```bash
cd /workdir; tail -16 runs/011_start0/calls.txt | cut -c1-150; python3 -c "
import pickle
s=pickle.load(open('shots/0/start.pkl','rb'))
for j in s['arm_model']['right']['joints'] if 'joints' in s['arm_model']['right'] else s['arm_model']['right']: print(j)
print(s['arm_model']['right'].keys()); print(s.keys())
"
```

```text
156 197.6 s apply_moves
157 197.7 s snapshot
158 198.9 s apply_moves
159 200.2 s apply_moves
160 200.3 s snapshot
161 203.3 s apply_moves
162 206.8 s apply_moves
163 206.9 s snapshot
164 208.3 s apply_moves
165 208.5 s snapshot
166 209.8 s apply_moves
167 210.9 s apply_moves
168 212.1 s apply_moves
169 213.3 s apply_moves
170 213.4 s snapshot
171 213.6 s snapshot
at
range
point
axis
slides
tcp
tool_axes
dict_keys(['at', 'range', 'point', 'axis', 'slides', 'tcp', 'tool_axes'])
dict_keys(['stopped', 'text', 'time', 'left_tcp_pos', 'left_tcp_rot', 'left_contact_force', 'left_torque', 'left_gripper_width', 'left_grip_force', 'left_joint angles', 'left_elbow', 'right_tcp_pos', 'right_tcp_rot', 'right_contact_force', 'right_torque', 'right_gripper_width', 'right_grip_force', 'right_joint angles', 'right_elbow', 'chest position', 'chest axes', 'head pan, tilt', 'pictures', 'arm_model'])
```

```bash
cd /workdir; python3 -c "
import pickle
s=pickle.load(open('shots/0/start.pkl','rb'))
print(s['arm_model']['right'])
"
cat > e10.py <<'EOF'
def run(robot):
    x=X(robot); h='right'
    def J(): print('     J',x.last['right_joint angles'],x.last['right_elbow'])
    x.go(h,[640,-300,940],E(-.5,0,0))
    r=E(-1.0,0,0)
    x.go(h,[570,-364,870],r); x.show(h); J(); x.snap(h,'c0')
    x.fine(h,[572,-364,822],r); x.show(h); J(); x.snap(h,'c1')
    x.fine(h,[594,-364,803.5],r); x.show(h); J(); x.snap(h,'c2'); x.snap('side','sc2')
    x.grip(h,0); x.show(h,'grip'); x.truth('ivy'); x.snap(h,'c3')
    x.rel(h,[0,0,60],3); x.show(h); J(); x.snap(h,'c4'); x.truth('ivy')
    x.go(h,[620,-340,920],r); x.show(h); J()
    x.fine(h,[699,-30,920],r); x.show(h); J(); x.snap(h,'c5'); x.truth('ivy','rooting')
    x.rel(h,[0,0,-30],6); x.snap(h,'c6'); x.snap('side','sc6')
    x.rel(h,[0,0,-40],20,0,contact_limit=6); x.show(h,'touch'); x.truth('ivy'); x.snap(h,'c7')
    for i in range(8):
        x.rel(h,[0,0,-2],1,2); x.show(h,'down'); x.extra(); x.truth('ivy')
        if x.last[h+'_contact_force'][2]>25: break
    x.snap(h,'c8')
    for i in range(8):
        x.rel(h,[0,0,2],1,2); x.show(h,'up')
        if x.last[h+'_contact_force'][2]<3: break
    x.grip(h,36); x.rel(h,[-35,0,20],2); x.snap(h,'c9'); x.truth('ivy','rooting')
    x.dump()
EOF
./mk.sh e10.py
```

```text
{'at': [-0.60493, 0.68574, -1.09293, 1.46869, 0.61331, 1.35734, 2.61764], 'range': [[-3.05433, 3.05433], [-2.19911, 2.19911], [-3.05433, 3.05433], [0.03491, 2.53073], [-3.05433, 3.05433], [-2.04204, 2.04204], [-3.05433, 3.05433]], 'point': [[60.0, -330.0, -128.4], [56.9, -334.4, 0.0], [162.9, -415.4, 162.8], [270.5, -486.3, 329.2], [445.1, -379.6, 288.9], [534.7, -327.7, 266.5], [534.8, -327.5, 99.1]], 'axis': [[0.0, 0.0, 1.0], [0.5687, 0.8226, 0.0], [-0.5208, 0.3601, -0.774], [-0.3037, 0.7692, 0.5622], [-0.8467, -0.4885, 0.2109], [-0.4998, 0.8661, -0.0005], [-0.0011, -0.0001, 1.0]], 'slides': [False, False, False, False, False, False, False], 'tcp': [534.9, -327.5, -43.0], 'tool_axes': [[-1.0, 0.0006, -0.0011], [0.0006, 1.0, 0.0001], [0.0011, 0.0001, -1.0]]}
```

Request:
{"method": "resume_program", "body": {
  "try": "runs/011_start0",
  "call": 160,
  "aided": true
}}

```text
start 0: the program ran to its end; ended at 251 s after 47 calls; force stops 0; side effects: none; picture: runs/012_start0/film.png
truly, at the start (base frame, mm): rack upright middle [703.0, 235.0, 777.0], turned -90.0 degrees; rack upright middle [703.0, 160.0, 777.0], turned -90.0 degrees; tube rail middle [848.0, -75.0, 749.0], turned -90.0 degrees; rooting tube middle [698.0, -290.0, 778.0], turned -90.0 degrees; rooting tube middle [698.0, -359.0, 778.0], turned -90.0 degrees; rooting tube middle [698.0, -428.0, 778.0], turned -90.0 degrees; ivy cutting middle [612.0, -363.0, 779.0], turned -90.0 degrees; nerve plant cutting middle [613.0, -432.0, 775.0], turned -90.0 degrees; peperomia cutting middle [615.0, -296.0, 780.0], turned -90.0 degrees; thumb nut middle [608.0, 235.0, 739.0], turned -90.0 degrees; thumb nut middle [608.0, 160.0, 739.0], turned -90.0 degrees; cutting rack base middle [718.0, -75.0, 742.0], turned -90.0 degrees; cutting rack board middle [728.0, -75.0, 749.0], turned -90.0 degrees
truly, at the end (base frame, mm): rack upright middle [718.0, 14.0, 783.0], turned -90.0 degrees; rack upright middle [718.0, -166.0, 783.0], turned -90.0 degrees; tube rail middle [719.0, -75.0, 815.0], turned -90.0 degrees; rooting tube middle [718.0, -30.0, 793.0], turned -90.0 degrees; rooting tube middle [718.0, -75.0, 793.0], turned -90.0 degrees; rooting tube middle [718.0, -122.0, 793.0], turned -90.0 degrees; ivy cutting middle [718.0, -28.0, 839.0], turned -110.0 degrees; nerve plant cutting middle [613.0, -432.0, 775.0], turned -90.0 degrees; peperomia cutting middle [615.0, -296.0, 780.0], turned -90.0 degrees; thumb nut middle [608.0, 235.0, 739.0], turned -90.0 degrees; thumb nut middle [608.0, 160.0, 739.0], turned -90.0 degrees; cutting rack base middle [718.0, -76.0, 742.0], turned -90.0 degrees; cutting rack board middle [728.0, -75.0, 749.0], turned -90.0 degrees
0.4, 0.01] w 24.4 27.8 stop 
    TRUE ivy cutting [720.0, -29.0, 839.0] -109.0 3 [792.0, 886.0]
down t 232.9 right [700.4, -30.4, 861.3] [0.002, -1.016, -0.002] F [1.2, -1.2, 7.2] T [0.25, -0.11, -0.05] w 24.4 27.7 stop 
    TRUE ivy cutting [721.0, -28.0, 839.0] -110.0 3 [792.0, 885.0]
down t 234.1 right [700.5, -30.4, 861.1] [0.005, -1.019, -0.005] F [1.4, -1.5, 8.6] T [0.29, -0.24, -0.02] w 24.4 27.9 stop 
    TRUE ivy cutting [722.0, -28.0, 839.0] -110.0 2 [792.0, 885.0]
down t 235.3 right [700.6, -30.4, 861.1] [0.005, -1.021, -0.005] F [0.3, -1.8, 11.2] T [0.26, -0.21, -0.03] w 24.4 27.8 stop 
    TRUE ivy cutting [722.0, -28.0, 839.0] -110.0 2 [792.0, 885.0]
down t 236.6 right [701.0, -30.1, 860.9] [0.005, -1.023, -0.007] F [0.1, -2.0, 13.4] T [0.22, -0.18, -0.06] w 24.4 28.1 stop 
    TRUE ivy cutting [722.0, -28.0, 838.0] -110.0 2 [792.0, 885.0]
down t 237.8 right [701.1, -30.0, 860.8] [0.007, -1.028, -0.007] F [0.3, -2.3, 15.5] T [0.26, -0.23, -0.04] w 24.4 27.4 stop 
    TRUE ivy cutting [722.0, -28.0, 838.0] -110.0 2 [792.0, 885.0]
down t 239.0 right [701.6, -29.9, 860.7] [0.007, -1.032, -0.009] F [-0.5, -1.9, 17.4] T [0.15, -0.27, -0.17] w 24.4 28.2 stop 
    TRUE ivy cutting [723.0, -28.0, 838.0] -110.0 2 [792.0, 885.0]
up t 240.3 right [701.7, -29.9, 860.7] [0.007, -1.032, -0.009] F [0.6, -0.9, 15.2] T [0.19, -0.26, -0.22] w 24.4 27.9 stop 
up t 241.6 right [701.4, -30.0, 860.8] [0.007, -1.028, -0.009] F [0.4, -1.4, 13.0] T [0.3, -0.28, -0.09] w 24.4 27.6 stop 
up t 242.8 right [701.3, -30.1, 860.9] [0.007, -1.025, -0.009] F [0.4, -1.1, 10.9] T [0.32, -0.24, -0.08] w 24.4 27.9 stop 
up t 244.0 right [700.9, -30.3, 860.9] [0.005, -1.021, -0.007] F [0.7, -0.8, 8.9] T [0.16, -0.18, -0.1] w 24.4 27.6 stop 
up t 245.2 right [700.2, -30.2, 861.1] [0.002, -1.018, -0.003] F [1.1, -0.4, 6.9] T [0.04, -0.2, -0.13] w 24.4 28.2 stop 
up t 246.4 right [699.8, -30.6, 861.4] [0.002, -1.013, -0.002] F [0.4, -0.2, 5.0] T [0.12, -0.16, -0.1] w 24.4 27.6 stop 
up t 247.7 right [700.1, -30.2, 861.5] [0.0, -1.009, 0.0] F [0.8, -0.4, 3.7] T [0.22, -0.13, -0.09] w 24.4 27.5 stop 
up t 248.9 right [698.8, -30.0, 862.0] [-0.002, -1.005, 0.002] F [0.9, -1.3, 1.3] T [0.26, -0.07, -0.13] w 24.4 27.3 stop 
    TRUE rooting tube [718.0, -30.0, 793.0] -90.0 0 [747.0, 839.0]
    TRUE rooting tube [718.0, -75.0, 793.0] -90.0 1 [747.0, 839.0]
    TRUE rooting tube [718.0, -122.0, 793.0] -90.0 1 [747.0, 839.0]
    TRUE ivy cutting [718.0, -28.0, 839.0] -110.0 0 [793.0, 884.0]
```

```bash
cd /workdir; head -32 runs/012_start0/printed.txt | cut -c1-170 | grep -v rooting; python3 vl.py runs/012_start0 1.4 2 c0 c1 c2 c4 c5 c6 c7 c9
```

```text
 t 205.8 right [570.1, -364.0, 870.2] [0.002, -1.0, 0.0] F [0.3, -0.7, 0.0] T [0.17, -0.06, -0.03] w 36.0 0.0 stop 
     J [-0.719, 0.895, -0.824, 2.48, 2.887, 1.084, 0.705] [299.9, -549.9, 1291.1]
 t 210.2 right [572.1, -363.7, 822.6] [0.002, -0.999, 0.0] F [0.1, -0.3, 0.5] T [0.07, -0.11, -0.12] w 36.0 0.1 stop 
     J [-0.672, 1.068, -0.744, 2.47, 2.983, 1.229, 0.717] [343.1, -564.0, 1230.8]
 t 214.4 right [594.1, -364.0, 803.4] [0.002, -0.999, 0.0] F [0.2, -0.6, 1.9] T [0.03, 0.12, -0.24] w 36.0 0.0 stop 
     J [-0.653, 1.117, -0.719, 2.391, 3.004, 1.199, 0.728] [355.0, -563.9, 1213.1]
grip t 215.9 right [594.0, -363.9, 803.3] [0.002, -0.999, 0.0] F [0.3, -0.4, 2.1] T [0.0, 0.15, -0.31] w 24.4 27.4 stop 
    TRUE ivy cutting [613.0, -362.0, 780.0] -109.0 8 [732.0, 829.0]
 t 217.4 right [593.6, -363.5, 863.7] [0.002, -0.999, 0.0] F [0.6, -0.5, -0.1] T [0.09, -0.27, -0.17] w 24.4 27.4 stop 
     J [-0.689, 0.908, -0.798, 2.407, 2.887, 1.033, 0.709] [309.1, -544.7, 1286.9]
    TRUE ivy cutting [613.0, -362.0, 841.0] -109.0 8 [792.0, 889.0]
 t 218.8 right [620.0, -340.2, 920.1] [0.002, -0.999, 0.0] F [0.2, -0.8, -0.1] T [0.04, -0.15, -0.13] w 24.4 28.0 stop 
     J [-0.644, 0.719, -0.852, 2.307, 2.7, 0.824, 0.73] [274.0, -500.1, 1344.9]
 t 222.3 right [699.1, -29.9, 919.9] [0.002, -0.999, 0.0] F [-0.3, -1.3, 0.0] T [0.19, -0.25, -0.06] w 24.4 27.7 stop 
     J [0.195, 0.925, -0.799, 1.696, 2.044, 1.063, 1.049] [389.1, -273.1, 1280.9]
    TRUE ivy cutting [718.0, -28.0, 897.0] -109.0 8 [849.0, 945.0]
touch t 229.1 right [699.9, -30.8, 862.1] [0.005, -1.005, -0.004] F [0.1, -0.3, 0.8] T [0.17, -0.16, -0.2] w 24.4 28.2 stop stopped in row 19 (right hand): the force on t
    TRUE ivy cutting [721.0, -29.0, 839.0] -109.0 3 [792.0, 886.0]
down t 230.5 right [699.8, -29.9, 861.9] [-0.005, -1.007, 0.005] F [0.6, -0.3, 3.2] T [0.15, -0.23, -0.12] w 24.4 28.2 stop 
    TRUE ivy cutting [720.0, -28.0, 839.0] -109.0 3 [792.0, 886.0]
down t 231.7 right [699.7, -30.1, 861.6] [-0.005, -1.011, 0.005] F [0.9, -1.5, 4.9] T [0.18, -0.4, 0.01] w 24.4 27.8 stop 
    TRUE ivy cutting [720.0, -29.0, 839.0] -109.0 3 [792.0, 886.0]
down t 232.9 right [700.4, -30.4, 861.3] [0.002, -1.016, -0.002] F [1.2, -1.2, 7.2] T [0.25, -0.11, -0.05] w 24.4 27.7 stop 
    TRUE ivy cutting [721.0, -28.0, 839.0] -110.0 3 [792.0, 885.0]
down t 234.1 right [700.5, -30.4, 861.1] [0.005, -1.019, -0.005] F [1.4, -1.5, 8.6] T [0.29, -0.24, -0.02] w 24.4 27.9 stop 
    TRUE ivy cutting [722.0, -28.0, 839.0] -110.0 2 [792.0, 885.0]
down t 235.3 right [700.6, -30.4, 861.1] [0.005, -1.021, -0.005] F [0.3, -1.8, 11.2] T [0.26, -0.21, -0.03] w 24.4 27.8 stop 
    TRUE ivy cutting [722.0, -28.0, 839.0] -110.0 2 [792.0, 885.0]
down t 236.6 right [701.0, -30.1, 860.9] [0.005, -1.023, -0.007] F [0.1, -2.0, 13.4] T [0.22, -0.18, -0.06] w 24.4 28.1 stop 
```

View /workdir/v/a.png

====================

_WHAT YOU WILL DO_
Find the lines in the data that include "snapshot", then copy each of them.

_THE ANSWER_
157 197.7 s snapshot
160 200.3 s snapshot
163 206.9 s snapshot
165 208.5 s snapshot
170 213.4 s snapshot
171 213.6 s snapshot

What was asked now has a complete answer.